Cedant carminibus reges regumque triumphi,

Cedat et auriferi ripa benigna Tagi!

Let kings and the triumphs of kings yield to verse,
    Let the bountiful banks of gold-bearing Tagus yield.

 From before the first, then, the words unspoken - even as the sun with purple-colour'd face and Adons' purple tears - cap the intervening meaning  

carmina morte carent: Poetry is absent from Death. 

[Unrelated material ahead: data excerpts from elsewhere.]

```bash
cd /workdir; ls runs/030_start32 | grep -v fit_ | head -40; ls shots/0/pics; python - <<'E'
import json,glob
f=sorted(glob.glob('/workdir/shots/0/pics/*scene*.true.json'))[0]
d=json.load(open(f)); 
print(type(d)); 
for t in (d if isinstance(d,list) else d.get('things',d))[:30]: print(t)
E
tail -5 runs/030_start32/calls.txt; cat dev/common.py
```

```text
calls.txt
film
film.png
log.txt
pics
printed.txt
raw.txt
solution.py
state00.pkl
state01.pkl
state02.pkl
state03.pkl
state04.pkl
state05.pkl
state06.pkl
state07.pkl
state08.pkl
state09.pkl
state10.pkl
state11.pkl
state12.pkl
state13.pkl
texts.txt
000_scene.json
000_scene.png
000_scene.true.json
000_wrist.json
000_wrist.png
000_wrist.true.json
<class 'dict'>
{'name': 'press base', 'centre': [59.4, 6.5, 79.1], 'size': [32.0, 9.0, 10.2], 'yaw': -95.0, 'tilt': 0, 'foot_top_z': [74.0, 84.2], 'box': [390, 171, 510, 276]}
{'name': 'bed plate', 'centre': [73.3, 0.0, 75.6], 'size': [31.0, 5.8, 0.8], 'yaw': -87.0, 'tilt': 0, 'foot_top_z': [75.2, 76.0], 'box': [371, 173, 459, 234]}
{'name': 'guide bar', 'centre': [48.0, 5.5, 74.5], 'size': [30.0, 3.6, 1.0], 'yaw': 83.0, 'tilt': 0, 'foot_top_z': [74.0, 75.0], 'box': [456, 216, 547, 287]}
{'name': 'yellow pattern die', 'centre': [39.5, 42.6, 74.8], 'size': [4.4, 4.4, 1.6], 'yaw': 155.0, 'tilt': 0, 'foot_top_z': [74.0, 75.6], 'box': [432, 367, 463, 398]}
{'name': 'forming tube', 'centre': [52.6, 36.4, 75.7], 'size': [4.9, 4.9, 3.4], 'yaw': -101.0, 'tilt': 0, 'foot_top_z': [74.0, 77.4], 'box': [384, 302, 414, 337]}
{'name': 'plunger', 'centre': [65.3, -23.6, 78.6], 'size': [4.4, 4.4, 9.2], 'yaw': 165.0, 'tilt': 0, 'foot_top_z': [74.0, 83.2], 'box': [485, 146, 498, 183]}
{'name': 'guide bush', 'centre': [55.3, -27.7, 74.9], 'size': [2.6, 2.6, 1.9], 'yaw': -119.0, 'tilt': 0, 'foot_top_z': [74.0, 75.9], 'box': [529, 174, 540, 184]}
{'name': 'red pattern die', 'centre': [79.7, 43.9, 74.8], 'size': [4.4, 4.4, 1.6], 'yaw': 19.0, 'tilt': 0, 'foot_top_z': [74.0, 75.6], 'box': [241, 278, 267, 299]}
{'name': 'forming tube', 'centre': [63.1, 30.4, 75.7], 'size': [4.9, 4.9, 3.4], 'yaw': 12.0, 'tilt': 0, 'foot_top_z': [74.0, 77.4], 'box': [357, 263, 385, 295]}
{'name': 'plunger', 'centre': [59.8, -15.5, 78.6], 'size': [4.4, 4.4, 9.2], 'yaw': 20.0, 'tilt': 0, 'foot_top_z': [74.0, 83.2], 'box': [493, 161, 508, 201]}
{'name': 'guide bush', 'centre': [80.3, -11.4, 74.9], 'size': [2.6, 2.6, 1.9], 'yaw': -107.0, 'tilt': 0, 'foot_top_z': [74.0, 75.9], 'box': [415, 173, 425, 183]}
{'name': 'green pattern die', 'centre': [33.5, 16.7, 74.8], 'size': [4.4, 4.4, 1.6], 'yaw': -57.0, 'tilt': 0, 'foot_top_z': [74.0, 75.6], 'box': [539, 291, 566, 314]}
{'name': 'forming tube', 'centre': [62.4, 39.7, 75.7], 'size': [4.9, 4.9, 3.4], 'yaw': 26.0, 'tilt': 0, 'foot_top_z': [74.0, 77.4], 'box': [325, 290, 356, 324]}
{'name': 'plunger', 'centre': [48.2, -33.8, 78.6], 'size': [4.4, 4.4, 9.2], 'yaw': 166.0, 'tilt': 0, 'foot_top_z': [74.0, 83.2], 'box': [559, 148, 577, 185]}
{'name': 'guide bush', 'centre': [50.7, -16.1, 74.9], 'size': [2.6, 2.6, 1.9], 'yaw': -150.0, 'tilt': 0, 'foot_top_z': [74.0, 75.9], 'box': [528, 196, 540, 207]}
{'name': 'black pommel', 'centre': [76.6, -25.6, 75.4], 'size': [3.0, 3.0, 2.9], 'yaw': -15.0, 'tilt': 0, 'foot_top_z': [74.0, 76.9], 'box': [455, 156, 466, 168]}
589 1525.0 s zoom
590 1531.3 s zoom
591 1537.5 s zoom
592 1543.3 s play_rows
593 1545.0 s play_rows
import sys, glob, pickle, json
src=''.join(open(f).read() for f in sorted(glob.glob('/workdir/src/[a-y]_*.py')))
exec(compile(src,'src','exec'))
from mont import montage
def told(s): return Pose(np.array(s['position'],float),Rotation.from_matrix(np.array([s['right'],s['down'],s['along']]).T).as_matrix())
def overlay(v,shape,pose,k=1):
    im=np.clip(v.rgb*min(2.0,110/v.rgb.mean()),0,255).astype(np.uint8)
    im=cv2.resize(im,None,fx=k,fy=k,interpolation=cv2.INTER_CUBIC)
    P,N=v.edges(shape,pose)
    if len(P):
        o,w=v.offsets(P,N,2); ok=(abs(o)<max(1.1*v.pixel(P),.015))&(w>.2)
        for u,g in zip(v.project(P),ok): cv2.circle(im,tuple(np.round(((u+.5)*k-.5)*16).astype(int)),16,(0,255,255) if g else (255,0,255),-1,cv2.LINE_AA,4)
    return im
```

 In the direct address to the 20 year old Earl of Southampton which follows, the author refers to V&A as "the first heir of my invention"; the poem is the heir, the invention is William Shakespeare.

 

 Another invention of the author's sees Adonis opposed to love. He is callow, petulant, obtuse, and narcissistic, vividly recalling the Fair Youth of The Sonnets. Scholars have spent years of their lives looking for any connection between Shaksper of Stratford and the Earl of Southampton, and all in vain, because  there is none. Instead, the connection exists between Southampton and the author, Edward de Vere, 17th Earl of Oxford. In the early 1590s, negotiations were ongoing between the younger Earl and his proposed marriage to the elder Earl's first born, Elizabeth. William Cecil was also involved, as it was his grand-daughter in question and Southampton had been Lord Burghley's ward, echoing de Vere's own history. But rather than marry, Southampton paid 5000 pounds to be clear of Elizabeth de Vere and joined up with another of Burghley's wards, the Earl of Essex. His right hand man in Ireland, like Patroclus to Essex's Achilles, Southampton was arrested along with his mentor during the Essex Rebellion. Later pardoned, Southampton became close friends with Henry de Vere, the 18th Earl of Oxford, and was briefly arrested at his father Edward de Vere's death. 

 

 Another of the author's inventions has Venus notably older than Adonis. Queen Elizabeth was routinely likened to the moon, Cynthia, Diana, Astraea, and the Virgin Mary, but as her reign wore on with no clear successor in sight, the Platonic tone of earlier love poetry became overtly carnal. That she was the Venus of the poem was widely acknowledged at the time. In his early 20s, Edward de Vere had shared a romantic involvement with Queen Elizabeth, then 40. The Earl of Oxford was widely associated with the boar - "the boar" was de Vere's nickname around court; the family name is derived from the Middle French verres, meaning boar; it is his family's heraldic symbol; it is Shakespeare's "shamanic animal" in the words of Ted Hughes; and in the words of John Lyly:

De Vere, whose fame and loyalty hath pierced

The Tuscan clime, and through the Belgike lands

By winged Fame for valour is rehearsed,

Like warlike Mars upon the hatches stands.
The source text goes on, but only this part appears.